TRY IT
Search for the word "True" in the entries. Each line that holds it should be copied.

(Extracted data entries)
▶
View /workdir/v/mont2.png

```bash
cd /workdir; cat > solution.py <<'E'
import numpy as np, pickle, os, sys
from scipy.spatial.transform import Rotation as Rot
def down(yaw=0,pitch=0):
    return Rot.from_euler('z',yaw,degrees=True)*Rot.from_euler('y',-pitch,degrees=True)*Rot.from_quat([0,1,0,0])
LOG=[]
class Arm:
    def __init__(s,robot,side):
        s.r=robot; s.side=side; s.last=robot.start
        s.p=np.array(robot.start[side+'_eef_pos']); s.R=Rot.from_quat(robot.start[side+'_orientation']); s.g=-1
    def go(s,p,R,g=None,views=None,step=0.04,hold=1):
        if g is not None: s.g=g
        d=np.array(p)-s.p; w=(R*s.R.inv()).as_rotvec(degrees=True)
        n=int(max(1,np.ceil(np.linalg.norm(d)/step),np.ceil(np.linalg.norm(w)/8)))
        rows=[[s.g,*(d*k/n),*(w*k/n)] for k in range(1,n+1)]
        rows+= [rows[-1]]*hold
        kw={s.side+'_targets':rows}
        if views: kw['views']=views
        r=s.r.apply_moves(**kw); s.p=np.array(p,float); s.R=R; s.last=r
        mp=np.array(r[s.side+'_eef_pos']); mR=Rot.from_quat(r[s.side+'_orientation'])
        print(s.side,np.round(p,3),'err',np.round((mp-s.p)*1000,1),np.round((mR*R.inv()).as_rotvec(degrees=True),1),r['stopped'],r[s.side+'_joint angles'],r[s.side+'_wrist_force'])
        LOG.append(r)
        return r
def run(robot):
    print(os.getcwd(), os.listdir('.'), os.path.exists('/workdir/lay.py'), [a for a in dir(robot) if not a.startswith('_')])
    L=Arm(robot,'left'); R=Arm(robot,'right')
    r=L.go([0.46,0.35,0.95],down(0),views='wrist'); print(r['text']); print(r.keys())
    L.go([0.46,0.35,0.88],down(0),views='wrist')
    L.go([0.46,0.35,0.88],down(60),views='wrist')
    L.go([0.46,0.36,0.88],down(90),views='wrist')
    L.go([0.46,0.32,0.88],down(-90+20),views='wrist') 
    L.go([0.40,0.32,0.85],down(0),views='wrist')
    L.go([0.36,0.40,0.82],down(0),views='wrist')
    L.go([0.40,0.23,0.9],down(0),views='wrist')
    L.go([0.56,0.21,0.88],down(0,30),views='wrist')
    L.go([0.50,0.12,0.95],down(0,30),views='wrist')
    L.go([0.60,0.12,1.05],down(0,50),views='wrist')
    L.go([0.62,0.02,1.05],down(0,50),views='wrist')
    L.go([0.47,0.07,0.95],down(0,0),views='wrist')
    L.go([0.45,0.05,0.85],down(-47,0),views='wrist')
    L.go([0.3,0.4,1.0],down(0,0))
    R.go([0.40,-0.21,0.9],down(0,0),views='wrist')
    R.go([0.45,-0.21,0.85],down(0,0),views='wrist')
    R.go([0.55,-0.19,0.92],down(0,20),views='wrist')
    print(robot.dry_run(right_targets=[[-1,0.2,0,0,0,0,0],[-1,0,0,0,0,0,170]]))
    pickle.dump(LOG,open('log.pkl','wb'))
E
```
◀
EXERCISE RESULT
    return Rot.from_euler('z',yaw,degrees=True)*Rot.from_euler('y',-pitch,degrees=True)*Rot.from_quat([0,1,0,0])
        d=np.array(p)-s.p; w=(R*s.R.inv()).as_rotvec(degrees=True)
        print(s.side,np.round(p,3),'err',np.round((mp-s.p)*1000,1),np.round((mR*R.inv()).as_rotvec(degrees=True),1),r['stopped'],r[s.side+'_joint angles'],r[s.side+'_wrist_force'])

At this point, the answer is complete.